É o caso do pequeno grande texto que transcrevemos na íntegra:
“Natal: noite de levante frígido, anavalhado. Sobre a ponte. A lua espelha-se na água com um verde pálido, cuja vista dá acidez ao vento. O rio,
em Ferragudo e na pequena enseada do Convento, coalhado de caíques
arribados, que ardem todos com as chamas levantadas sobre o convés
pelas “campanhas” que preparam a ceia. Céu desmaiado, sem estrelas,
com o luar a escorrer como um líquido sobre vidro (…)”
Só isto. Um barco na enseada e os pescadores que foram parar ao
Algarve, a acenderem o lume para a ceia. Teixeira Gomes recordava o que
vira, próximo da sua casa em Portimão, entre o rio e o mar, entre o Arade
e Atlântico que já é quase Mediterrâneo. Deixara o resto para a imaginação de qualquer um de nós. Tudo coube em muito poucas palavras. Os
pescadores não esqueciam naufrágios e outras fatalidades no alto mar e,
sobretudo, a família em casa, em redor da mesa da consoada.

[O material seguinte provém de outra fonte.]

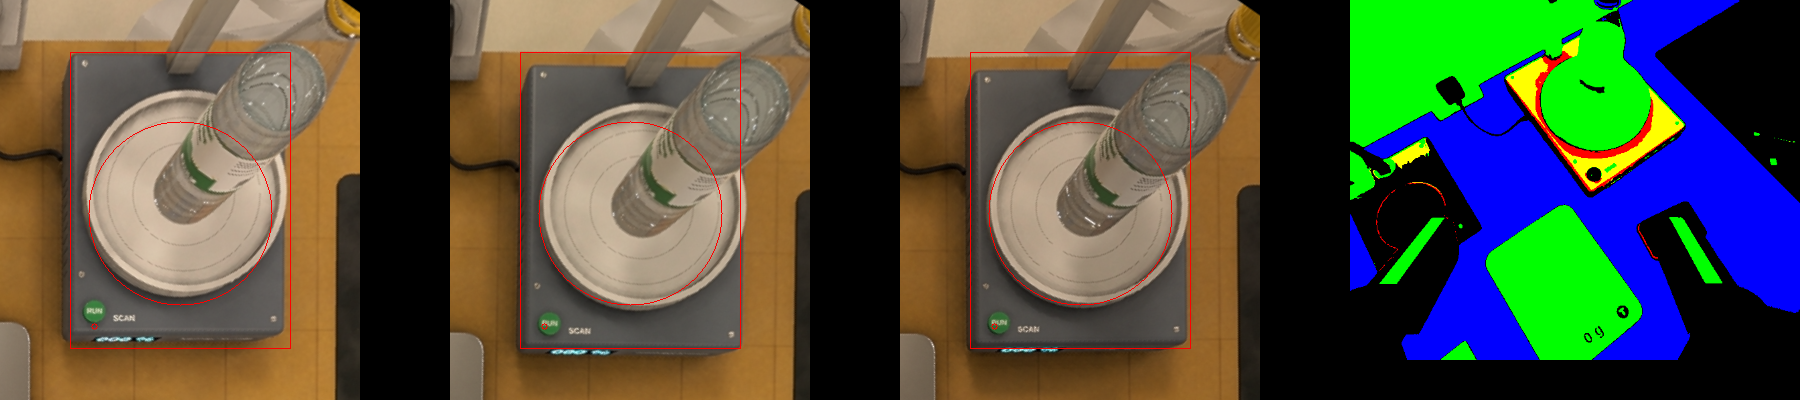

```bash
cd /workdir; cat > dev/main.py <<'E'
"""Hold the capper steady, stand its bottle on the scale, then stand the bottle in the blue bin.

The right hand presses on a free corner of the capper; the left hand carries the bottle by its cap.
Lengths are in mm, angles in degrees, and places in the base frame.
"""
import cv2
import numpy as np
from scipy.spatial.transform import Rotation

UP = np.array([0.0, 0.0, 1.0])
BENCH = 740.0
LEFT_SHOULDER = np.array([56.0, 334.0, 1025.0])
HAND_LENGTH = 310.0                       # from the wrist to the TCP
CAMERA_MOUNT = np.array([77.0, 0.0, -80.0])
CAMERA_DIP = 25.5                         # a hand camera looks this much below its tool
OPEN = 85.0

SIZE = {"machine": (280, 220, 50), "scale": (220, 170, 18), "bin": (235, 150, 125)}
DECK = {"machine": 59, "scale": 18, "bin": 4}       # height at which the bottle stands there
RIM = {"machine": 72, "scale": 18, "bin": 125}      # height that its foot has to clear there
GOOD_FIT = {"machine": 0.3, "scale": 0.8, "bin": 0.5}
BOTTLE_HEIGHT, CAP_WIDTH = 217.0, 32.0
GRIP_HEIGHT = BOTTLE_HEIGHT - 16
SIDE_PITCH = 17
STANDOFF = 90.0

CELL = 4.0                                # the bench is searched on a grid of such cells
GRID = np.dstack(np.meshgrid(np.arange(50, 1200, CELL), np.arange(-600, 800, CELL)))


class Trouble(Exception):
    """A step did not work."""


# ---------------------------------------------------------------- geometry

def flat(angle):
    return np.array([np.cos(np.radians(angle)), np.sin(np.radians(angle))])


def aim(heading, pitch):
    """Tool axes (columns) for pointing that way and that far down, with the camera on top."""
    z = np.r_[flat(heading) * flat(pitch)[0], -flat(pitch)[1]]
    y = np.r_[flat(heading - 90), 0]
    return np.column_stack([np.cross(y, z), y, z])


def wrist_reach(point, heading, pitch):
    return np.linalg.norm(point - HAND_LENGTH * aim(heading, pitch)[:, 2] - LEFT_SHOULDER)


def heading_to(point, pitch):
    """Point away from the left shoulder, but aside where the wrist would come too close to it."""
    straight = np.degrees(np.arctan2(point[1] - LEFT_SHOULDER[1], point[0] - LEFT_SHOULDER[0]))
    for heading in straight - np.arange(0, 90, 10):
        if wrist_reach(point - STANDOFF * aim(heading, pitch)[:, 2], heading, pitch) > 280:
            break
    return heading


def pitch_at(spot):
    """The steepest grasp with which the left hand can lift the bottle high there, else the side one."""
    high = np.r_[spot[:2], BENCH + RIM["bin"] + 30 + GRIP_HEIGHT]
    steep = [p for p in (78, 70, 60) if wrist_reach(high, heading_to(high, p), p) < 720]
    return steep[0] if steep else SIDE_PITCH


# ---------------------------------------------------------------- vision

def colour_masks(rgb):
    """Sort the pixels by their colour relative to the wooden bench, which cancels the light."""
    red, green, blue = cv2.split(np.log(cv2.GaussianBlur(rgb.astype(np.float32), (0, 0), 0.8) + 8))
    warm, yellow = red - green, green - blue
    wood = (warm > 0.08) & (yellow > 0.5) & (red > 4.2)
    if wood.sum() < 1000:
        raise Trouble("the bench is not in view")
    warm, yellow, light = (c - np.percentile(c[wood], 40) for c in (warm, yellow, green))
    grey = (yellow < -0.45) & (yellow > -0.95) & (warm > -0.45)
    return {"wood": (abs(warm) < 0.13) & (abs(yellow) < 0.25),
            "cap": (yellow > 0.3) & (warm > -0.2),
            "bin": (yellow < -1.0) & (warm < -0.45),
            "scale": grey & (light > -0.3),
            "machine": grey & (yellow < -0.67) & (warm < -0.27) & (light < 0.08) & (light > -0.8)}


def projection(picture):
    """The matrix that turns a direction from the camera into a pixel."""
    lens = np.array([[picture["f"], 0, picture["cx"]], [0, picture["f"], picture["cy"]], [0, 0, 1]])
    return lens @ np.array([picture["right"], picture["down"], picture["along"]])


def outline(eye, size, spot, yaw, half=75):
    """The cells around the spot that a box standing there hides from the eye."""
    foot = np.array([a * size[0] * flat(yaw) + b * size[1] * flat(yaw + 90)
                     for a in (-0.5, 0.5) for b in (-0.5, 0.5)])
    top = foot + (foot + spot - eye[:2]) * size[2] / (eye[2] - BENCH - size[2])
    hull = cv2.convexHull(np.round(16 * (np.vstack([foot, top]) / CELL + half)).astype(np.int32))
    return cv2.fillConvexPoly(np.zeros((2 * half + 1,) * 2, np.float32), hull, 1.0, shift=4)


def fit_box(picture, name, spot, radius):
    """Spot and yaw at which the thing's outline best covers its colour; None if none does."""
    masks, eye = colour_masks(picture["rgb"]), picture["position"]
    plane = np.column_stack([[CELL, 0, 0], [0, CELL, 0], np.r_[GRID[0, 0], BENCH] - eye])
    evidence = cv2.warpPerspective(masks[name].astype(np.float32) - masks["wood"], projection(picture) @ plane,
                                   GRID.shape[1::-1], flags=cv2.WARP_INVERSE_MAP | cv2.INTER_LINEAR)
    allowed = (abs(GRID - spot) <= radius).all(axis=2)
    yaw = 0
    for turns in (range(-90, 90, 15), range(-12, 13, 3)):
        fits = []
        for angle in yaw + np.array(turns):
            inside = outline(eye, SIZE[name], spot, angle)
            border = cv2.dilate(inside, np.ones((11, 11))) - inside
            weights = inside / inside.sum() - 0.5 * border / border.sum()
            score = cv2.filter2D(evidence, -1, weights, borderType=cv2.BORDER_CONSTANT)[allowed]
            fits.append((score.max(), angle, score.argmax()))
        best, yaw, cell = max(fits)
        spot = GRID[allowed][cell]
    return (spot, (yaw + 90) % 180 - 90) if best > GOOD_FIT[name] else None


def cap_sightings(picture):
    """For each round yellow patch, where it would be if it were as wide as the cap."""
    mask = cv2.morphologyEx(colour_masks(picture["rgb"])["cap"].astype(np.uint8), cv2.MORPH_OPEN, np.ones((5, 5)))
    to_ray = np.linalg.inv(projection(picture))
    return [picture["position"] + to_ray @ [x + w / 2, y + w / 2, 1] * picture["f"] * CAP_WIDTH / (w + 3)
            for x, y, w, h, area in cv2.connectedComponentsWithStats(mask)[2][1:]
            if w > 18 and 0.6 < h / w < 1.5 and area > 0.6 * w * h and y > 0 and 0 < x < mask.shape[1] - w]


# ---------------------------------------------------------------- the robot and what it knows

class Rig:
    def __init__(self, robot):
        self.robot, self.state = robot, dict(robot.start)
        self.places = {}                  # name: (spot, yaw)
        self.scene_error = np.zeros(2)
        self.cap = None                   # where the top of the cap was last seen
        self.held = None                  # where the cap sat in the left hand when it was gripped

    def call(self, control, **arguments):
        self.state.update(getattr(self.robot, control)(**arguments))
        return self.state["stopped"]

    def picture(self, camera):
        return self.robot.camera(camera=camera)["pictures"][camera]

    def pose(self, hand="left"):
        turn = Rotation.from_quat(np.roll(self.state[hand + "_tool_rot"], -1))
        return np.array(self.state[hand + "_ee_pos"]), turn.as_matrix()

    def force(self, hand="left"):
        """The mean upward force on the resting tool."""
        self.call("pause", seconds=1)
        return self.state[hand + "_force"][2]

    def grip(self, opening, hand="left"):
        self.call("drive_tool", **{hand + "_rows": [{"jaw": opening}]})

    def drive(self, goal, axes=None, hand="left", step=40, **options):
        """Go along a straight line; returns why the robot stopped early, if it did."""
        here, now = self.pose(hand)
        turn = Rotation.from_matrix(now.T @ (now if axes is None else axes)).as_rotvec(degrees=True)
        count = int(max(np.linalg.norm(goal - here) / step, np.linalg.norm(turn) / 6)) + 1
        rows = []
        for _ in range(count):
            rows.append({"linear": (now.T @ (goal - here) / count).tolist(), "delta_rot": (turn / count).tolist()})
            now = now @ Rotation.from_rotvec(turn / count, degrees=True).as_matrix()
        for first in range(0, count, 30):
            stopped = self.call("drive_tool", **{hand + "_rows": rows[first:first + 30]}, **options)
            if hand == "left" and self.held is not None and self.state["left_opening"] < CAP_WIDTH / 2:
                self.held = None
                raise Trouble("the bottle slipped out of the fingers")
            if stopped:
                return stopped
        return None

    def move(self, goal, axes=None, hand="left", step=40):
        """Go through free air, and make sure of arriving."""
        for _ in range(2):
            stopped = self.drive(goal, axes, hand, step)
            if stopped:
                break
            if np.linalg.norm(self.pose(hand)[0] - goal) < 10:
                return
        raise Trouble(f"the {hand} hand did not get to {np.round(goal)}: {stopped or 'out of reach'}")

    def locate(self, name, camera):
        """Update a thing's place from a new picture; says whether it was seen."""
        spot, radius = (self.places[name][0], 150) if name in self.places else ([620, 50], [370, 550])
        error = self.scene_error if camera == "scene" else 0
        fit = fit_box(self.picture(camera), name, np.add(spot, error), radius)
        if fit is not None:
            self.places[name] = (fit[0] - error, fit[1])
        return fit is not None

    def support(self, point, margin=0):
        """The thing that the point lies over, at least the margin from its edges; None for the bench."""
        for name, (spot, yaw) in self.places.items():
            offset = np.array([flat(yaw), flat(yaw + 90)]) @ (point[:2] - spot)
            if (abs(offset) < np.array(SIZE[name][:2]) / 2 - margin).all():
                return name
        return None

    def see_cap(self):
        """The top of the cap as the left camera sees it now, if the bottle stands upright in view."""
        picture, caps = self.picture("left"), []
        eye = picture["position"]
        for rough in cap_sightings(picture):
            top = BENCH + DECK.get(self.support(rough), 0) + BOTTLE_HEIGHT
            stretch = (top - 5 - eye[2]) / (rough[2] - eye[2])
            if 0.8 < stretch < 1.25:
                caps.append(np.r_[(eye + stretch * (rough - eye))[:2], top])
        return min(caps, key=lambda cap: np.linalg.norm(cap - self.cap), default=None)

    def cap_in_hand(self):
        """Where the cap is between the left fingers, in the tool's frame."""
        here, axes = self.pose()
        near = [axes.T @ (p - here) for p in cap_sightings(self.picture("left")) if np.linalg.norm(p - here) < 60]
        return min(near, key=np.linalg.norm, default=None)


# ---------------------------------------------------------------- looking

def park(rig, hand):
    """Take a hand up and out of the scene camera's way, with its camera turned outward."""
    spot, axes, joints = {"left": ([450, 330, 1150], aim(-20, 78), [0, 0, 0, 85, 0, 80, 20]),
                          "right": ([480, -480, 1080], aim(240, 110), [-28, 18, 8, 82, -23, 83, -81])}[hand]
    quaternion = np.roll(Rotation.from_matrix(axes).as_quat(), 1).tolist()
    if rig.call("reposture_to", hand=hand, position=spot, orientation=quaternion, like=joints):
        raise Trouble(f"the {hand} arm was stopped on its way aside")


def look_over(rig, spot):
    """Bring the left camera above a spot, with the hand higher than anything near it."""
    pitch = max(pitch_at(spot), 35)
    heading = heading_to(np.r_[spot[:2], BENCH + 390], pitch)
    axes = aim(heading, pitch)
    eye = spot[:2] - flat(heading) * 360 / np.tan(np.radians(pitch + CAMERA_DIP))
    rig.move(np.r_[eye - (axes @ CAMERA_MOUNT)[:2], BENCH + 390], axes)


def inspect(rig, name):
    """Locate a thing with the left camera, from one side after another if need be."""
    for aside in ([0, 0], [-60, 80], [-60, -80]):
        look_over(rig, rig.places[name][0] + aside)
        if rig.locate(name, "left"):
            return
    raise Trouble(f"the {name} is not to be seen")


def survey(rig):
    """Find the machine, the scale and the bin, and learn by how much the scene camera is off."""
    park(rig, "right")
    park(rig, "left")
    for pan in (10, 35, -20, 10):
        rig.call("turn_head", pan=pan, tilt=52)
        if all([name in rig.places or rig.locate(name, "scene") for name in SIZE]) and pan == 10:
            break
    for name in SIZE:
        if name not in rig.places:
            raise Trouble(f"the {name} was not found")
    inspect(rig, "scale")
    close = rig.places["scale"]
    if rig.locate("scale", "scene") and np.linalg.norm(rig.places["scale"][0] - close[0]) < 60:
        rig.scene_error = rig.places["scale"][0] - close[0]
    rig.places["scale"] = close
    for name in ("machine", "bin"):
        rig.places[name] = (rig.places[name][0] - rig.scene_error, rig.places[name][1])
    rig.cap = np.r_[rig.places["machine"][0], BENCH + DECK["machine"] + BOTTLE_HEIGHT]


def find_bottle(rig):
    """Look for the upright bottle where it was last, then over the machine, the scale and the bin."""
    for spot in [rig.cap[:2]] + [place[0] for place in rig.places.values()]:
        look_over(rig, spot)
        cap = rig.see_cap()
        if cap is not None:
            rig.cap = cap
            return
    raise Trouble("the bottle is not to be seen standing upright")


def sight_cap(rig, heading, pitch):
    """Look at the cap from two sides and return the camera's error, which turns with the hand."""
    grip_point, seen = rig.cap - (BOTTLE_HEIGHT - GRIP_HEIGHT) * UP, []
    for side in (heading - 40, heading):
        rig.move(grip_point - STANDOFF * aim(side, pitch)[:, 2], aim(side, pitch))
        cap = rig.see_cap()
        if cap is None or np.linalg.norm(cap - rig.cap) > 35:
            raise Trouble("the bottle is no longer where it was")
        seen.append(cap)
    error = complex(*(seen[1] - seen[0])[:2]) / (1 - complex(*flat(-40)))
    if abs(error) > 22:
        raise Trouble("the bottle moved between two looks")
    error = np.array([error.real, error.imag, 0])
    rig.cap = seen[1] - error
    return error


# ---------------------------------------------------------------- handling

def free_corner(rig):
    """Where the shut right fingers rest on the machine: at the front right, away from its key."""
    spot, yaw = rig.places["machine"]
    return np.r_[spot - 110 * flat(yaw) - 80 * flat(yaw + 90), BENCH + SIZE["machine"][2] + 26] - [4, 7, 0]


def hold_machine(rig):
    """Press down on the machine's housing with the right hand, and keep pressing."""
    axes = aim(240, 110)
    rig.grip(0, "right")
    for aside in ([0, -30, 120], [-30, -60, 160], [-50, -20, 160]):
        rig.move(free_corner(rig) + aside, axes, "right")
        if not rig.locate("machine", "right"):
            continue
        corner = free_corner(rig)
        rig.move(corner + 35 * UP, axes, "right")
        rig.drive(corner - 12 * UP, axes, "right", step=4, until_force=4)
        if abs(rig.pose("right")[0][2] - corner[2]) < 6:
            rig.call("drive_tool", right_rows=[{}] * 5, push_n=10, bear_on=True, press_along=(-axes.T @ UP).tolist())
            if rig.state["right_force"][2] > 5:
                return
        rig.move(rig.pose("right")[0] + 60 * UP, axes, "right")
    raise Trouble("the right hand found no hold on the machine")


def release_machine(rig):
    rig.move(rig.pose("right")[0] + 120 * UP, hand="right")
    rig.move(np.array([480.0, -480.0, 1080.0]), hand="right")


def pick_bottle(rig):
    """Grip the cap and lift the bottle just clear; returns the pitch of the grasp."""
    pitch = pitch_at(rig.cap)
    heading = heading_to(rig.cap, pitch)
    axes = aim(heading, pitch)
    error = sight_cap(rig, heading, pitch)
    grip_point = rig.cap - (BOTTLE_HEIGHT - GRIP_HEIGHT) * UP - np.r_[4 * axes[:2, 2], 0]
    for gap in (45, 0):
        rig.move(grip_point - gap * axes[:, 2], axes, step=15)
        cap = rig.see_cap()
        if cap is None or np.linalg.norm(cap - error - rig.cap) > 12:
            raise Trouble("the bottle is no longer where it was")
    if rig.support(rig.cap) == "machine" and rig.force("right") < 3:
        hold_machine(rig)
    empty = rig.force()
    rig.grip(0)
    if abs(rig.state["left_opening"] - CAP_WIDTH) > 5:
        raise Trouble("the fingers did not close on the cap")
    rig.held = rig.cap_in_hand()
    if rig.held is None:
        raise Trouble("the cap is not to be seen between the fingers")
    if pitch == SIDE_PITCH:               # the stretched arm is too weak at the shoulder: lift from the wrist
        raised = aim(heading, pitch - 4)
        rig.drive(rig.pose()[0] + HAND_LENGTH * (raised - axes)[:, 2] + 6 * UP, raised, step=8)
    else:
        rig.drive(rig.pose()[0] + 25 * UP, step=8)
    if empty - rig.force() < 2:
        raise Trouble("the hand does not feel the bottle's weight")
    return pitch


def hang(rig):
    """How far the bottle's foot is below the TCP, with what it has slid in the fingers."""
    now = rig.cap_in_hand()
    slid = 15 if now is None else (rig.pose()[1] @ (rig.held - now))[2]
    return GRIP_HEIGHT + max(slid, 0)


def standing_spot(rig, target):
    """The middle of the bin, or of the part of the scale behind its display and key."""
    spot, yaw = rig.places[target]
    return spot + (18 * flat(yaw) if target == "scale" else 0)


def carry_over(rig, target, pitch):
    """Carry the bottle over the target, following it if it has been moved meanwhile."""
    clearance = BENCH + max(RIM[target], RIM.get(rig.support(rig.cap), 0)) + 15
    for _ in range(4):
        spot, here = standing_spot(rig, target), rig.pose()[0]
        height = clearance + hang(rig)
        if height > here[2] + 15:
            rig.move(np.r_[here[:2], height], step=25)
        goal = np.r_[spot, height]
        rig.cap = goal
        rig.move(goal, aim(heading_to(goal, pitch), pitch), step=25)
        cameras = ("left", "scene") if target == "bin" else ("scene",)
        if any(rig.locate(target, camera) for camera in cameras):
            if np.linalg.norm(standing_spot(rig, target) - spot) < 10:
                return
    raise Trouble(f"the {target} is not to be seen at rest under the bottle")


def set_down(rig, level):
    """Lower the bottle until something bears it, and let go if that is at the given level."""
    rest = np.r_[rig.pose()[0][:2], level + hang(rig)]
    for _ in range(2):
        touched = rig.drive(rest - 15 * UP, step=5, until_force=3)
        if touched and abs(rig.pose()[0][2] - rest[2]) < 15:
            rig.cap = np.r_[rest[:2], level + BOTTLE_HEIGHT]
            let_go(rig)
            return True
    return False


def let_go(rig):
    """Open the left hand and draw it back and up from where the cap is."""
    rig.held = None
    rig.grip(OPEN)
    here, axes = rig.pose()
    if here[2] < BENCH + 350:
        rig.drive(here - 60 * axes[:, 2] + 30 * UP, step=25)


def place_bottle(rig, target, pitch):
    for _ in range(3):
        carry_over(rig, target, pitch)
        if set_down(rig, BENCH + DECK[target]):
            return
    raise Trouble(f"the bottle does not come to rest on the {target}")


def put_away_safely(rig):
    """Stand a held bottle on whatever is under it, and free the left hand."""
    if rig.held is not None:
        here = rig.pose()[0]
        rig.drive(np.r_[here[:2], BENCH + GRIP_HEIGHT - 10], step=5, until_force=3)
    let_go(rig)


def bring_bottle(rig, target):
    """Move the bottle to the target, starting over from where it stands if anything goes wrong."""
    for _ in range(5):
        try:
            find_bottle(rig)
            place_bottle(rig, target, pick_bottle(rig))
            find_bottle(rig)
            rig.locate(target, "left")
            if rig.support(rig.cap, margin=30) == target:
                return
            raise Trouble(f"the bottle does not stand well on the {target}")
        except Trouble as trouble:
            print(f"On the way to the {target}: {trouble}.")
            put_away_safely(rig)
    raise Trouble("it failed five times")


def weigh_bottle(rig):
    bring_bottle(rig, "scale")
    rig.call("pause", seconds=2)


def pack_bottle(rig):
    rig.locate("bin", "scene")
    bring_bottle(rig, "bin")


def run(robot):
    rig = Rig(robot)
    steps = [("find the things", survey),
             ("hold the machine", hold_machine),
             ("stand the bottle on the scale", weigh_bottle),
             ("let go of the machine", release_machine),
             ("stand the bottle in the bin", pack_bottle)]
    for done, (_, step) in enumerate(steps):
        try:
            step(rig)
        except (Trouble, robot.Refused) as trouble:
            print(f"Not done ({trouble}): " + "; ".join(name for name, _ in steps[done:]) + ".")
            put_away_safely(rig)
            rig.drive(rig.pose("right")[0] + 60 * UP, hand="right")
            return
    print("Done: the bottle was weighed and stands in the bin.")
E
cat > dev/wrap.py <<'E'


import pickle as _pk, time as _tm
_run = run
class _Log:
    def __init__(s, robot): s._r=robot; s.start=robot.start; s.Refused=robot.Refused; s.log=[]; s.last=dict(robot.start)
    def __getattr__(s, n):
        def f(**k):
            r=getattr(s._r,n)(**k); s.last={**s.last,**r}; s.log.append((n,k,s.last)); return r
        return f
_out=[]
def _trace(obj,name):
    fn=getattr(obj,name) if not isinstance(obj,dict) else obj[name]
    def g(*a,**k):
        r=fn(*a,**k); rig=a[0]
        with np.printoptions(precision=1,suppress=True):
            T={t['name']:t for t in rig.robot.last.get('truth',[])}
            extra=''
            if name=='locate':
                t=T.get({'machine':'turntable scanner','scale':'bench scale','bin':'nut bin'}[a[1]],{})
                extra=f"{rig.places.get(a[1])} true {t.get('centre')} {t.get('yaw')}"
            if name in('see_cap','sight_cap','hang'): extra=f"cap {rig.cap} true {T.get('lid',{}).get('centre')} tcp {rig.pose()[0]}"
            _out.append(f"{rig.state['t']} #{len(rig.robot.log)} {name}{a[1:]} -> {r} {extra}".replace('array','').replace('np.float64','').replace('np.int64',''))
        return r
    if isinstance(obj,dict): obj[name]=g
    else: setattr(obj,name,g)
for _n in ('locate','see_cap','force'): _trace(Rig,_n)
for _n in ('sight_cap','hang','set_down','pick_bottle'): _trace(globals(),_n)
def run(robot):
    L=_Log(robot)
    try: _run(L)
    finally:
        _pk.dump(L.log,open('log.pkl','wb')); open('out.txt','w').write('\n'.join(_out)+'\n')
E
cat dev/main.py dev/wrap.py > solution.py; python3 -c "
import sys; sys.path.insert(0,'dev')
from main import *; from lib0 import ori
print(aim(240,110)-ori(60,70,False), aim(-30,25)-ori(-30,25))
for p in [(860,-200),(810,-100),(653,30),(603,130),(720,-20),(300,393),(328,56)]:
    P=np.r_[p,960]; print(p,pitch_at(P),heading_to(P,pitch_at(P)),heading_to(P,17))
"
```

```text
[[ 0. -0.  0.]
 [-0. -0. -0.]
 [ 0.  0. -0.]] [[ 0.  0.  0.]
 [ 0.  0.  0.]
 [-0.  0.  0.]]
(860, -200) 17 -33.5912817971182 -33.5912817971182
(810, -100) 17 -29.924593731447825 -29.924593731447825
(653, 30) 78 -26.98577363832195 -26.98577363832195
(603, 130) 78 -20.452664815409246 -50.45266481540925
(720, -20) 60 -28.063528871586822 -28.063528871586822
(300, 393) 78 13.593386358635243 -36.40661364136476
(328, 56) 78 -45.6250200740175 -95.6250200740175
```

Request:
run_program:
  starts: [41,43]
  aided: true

Era o diálogo entre todos os que passaram pelas suas vidas.
Falavam uns com os outros. Ou recolhiam-se em silêncios. Uns breves.
Outros prolongados e sufocantes. Surgiam os que partiram e já não
voltam mais. E os que se encontravam longe e deviam estar perto. Os
mortos e os vivos. As horas tristes e as horas alegres. Bastou dizer que
era noite. E dizer apenas que também era Natal.